— Никакой книги нет. И никогда не было. Ты в это веришь?
— Да, — выдавила я, отворачиваясь от ужасных спиралей, которые заставляли мои запястья гореть. — Верю.
— Превосходно. — Мичем сунул бумаги обратно в конверт. — Тогда мы начнём создавать новую тебя. Ты ведь действительно этого хочешь?
Я сказала ему, что хочу. Побоялась ответить иначе. Понимала, что Мичем затеял весёлую непристойную игру. Пока он говорил, я заметила, что края его маски начали истираться.
В течение нескольких последующих недель, пока я осваивалась с ролью бывшей заключённой и бывшей детоубийцы, происходило что-то неправильное. Меня не покидало весьма тревожное чувство, что мир больше не вращается плавно и безопасно вокруг своей оси. Что-то изменилось. Я говорила себе, что это лишь моё восприятие, но не была в этом столь уверена. Что бы или кто бы ни управлял вселенной ранее, ей уже не управлял. Покровительство перешло из рук в руки. Может другие оставались в неведении, но я тут же увидела знамения. Они были едва заметными, но очевидными — дуга солнечного света на горизонте в сумерках, неправильный изгиб определенных углов, скопление огромных бледных мотыльков за моим окном и самое показательное — пугающее продвижение некоей тени, что приближалась с каждым днём.

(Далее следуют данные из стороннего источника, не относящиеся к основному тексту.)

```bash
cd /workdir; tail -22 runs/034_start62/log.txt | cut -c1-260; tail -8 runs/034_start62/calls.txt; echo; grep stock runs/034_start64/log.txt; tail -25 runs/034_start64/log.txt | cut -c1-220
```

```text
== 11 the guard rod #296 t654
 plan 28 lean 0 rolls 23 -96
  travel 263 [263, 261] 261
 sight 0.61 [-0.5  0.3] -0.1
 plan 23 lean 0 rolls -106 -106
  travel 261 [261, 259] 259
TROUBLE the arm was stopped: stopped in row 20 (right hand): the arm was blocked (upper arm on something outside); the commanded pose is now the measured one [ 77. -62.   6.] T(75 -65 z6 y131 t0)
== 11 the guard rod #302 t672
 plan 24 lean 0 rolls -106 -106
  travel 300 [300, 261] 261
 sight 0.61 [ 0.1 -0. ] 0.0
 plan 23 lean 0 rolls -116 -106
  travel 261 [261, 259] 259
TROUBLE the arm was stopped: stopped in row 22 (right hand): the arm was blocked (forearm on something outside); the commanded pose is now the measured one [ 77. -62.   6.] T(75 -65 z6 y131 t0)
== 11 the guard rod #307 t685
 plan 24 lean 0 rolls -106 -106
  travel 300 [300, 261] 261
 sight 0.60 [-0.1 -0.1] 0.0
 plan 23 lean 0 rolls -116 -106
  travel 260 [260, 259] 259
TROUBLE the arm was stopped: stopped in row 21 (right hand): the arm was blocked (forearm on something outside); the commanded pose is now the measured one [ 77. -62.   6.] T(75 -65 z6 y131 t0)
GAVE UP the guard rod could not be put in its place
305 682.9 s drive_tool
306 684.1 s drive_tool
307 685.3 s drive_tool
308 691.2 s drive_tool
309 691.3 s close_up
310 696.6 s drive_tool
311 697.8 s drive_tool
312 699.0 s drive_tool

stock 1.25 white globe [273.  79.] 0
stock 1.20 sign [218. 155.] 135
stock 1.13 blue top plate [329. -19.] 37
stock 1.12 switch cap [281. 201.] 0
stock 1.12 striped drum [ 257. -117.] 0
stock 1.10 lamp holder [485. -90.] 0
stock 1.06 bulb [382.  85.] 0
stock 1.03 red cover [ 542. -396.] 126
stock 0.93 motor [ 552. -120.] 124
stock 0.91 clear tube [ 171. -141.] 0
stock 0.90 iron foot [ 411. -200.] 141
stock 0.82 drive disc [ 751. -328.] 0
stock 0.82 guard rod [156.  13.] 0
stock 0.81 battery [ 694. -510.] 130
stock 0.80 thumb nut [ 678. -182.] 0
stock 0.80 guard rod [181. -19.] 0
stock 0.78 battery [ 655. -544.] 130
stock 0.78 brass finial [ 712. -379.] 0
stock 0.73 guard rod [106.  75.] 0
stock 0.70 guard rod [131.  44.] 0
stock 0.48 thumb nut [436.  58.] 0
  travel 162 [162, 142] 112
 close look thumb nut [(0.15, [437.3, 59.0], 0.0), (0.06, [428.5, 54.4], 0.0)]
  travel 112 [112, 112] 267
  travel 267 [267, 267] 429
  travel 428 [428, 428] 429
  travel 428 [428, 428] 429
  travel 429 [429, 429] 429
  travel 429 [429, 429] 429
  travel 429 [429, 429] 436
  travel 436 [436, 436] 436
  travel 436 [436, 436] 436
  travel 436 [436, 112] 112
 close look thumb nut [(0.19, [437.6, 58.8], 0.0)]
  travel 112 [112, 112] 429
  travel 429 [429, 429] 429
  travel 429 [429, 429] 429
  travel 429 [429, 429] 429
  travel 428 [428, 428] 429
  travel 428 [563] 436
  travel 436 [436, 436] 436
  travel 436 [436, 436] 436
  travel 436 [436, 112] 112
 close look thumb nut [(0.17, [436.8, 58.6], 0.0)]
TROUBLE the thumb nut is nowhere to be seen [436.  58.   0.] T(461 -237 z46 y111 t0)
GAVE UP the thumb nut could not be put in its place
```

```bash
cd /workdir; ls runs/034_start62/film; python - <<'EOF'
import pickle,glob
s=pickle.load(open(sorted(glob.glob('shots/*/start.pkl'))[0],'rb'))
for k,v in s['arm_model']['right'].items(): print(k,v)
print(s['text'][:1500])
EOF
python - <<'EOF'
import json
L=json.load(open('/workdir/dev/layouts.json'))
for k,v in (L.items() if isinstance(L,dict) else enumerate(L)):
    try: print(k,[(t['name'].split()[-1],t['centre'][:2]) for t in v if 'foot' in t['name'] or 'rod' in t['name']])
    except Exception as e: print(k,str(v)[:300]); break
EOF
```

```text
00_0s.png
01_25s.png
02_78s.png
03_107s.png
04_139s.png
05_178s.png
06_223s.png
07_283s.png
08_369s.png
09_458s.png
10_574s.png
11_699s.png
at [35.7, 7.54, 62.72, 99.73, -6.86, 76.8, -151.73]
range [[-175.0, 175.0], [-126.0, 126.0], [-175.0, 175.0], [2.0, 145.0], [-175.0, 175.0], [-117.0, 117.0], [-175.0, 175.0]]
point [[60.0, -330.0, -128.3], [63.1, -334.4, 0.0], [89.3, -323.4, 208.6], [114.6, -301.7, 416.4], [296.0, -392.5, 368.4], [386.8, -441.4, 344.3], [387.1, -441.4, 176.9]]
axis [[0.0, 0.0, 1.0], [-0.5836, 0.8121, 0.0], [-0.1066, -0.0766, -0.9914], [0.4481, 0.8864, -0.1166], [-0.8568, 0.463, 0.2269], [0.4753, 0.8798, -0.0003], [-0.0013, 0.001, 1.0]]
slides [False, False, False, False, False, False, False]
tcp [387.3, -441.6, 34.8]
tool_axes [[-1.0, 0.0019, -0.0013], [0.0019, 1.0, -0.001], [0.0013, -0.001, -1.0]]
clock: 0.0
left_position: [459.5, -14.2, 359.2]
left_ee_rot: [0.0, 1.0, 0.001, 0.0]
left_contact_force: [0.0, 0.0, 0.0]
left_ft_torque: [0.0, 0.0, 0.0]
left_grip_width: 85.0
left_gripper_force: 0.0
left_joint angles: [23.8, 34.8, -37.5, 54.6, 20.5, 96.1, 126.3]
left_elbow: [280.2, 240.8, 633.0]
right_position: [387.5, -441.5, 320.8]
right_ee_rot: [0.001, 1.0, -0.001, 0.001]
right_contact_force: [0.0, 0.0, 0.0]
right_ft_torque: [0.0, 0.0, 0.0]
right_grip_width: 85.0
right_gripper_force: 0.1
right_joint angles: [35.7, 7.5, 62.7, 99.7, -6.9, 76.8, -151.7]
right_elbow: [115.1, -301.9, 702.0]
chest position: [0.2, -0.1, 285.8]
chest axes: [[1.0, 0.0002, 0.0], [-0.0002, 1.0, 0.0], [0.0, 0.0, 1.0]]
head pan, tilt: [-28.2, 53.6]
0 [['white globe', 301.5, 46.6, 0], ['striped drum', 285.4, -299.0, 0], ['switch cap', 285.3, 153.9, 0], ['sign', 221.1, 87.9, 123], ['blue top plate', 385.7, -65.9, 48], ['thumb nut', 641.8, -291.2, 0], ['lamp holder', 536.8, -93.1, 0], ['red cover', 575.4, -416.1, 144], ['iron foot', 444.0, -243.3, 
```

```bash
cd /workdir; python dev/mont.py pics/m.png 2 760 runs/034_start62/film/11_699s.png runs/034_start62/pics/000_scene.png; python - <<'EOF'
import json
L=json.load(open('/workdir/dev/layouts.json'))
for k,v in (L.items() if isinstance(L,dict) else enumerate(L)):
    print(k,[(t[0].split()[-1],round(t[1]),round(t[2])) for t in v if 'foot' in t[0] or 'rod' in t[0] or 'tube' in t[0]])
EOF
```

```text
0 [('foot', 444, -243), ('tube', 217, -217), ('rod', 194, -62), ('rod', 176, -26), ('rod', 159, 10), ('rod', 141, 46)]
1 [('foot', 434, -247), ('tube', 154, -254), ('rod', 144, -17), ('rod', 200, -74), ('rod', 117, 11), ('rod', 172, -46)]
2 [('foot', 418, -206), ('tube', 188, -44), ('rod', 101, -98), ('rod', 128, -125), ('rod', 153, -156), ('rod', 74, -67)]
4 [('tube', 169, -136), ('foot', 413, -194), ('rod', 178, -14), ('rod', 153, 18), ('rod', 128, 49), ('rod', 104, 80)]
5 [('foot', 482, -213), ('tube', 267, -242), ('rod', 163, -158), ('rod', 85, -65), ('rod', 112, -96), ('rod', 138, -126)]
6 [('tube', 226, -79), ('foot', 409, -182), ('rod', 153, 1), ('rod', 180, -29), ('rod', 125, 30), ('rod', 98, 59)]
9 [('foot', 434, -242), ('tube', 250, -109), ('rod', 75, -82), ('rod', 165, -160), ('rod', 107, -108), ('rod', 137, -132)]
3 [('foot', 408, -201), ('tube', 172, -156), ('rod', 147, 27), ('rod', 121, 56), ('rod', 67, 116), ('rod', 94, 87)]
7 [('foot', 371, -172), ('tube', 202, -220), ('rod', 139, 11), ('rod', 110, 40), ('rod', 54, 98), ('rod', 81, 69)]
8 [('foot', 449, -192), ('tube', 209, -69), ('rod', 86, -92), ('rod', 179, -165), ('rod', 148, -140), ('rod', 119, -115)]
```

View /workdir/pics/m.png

Мичем поселил меня в реабилитационном центре вместе с другими бывшими заключёнными. Это было место для всех, мужчины располагались слева от лестницы, а женщины — справа. Независимо от пола, у них была одна общая черта: пристальный взгляд, этот ужасный, какой-то каталептический взгляд, словно они разглядывали что-то вдалеке, чего никто другой увидеть не может. Большинство из них, испытывая дискомфорт от внешнего мира, оставались в комнатах, расхаживая взад-вперёд, будто все ещё находились в своих камерах. Полагаю, что после столь долгого пребывания в клетке высшая физика неограниченного пространства была за пределами их понимания. В первую неделю же повесилась одна из женщин, пожилая леди, которую все звали Мардж. Она оставила предсмертную записку, которая провозглашала незатейливое: «ЛИШЬ ЛЕВЫЙ ГЛАЗ МОЖЕТ ВИДЕТЬ». Но, прежде чем накинуть петлю на горло, Мардж взяла нож для удаления сердцевины из яблок и вынула оскорбительную сферу. Она положила кровавый шарик в чайную чашку, а затем покончила с собой. И так тихо, что женщина в соседней комнате даже не услышала.

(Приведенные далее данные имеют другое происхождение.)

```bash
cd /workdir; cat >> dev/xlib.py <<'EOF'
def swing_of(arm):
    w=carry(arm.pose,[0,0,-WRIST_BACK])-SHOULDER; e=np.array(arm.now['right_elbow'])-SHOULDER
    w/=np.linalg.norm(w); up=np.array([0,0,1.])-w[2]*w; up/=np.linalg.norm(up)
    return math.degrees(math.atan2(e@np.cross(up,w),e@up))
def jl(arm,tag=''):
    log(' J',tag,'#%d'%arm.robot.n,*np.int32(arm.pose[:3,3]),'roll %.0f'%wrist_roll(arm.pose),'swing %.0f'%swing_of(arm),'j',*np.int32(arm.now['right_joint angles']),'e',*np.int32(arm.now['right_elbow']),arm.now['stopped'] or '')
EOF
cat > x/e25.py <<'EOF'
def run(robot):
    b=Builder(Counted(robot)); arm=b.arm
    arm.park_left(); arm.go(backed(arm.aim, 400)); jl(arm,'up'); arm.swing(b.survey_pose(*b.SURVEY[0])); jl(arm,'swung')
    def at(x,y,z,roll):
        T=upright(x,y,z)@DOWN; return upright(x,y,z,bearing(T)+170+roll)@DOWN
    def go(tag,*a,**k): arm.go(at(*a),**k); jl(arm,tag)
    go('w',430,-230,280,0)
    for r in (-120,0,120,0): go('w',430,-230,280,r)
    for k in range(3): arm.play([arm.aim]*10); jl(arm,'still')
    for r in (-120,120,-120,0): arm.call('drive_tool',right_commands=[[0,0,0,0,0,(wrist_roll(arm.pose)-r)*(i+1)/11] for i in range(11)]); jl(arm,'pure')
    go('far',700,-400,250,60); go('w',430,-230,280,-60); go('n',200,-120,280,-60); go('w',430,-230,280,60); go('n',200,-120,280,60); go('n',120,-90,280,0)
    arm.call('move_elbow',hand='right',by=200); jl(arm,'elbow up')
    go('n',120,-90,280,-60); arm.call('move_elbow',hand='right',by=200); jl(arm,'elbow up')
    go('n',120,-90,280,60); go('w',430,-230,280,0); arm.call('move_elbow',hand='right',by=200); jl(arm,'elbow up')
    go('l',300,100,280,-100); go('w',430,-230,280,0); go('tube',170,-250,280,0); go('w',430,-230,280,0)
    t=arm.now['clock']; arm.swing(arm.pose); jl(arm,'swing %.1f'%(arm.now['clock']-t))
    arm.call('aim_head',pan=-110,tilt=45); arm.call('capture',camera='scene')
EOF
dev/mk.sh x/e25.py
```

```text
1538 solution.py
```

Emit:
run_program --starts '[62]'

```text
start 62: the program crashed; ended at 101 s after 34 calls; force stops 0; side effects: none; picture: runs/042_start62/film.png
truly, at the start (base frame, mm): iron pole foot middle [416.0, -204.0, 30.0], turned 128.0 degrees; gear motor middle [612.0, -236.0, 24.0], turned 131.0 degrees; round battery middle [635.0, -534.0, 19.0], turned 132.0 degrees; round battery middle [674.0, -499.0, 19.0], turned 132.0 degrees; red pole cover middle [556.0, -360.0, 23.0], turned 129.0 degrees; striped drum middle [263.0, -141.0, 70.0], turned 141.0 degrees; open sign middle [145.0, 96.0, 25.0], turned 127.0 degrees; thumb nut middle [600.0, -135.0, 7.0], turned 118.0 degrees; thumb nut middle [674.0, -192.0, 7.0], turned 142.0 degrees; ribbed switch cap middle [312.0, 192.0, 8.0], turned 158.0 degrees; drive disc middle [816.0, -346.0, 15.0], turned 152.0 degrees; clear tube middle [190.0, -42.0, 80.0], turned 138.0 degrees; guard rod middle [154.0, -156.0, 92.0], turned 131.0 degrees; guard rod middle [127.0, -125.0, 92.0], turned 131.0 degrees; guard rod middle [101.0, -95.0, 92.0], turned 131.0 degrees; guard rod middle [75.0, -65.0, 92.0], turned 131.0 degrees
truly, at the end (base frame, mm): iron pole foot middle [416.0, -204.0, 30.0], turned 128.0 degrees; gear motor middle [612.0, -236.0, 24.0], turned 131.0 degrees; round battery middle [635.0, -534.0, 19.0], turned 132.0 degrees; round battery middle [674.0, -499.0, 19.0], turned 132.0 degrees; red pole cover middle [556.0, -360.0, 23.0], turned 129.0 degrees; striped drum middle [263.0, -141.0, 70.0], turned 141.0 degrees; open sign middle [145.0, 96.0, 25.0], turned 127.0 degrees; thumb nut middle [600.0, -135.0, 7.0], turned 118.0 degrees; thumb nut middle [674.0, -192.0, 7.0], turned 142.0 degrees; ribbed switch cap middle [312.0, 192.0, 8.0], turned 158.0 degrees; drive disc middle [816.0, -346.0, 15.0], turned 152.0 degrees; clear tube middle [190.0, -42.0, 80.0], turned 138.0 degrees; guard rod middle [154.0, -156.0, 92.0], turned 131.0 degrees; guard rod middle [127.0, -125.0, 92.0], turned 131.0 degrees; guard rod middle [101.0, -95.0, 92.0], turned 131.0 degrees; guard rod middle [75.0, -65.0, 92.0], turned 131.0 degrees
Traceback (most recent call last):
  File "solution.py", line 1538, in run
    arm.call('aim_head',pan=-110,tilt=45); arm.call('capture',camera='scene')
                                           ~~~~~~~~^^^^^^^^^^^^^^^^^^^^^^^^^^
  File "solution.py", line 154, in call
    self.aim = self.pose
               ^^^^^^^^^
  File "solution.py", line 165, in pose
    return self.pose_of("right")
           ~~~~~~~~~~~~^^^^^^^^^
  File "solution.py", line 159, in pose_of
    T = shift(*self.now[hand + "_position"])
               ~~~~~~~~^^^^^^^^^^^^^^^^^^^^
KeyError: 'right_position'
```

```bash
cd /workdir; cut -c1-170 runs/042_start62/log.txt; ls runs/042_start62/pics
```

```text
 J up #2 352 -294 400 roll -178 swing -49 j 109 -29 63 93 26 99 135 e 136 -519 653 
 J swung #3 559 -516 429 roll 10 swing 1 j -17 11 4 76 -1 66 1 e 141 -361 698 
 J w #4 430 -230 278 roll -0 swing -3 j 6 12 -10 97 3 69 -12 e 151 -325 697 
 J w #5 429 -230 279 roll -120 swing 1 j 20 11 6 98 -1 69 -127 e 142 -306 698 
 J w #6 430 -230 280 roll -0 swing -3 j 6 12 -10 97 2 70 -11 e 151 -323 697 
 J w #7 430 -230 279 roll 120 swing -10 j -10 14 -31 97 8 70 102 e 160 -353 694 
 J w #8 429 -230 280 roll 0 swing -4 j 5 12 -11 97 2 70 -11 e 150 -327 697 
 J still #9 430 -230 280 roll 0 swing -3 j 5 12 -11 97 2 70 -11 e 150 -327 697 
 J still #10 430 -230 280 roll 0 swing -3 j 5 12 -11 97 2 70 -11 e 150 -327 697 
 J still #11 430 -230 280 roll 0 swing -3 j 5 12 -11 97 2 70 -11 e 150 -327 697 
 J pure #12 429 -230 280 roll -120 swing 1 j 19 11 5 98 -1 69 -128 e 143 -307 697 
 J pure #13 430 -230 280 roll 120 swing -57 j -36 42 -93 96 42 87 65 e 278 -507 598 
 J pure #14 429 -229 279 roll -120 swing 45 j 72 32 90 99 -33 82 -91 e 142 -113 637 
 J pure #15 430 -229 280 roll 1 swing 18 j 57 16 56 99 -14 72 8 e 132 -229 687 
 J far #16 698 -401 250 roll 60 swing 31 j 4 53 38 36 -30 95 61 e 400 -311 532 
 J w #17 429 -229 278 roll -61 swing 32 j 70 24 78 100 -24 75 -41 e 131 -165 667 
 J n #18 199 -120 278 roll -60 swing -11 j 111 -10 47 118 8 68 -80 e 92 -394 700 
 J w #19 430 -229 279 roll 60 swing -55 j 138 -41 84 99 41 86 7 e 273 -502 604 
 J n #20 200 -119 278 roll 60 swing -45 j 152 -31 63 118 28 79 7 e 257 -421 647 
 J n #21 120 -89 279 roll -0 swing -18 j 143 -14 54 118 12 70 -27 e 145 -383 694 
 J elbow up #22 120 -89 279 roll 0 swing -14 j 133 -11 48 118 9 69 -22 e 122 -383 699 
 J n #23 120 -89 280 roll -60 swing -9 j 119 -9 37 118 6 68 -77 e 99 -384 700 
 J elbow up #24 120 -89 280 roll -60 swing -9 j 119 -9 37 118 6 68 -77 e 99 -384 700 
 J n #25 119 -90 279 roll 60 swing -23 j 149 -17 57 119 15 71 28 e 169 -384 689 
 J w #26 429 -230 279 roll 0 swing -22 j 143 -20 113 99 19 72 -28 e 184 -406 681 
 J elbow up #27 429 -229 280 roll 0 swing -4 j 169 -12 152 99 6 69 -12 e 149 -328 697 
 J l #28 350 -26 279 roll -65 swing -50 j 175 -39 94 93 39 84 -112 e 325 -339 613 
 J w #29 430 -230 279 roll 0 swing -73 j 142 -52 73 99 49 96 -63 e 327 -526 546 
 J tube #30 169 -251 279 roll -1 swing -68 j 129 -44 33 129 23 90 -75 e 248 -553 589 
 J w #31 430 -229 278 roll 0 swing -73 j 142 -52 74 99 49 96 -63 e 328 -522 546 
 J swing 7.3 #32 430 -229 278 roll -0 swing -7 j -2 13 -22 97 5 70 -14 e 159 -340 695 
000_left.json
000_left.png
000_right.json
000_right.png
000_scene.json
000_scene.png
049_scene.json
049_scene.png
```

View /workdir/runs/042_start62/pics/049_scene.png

Женщина, что жила по соседству со мной, частенько плакала по ночам. Её мёртвый взгляд напоминал лужи серой дождевой воды. Говорили, что она убила своего ребёнка. Я понимала её боль. Иногда я просыпалась посреди ночи думая, что Маркус плачет и его нужно покормить. Груди постоянно болели, но потом я вспоминала, что Маркус мёртв и что я одна. О, Дэвид, ты же понимаешь, не так ли? Часто я глазела в окно, уверенная, что слышу, как где-то в ночи плачет ребёнок, потерянный и одинокий. Но всё это было у меня в голове. Не раз я была уверена, что замечала в детской коляске Маркуса. Но это было невозможно… если только не пришло время.
Ночь за ночью я слышала, как безумная соседка раскачивается в кресле взад-вперёд: скрип, скрип, скрип. Иногда это продолжалось до рассвета. Часто она пела колыбельные пронзительным, царапающим голосом, от которого у меня мурашки бежали по коже. Но по-настоящему я пришла в ужас, когда услышала, что там плачет ребёнок. Невозможно. Я понимала, что это невозможно. И все же безошибочно слышала влажный причмокивающий звук кормления младенца.
Наконец, после множества беспокойных и бессонных ночей, я расспросила о своей соседке.
— У неё там не может быть ребёнка, — сказала я Ким, одной из девочек. — Своего ребёнка она убила.
— Что ты несёшь? Своего ребёнка убила ты. Только ты.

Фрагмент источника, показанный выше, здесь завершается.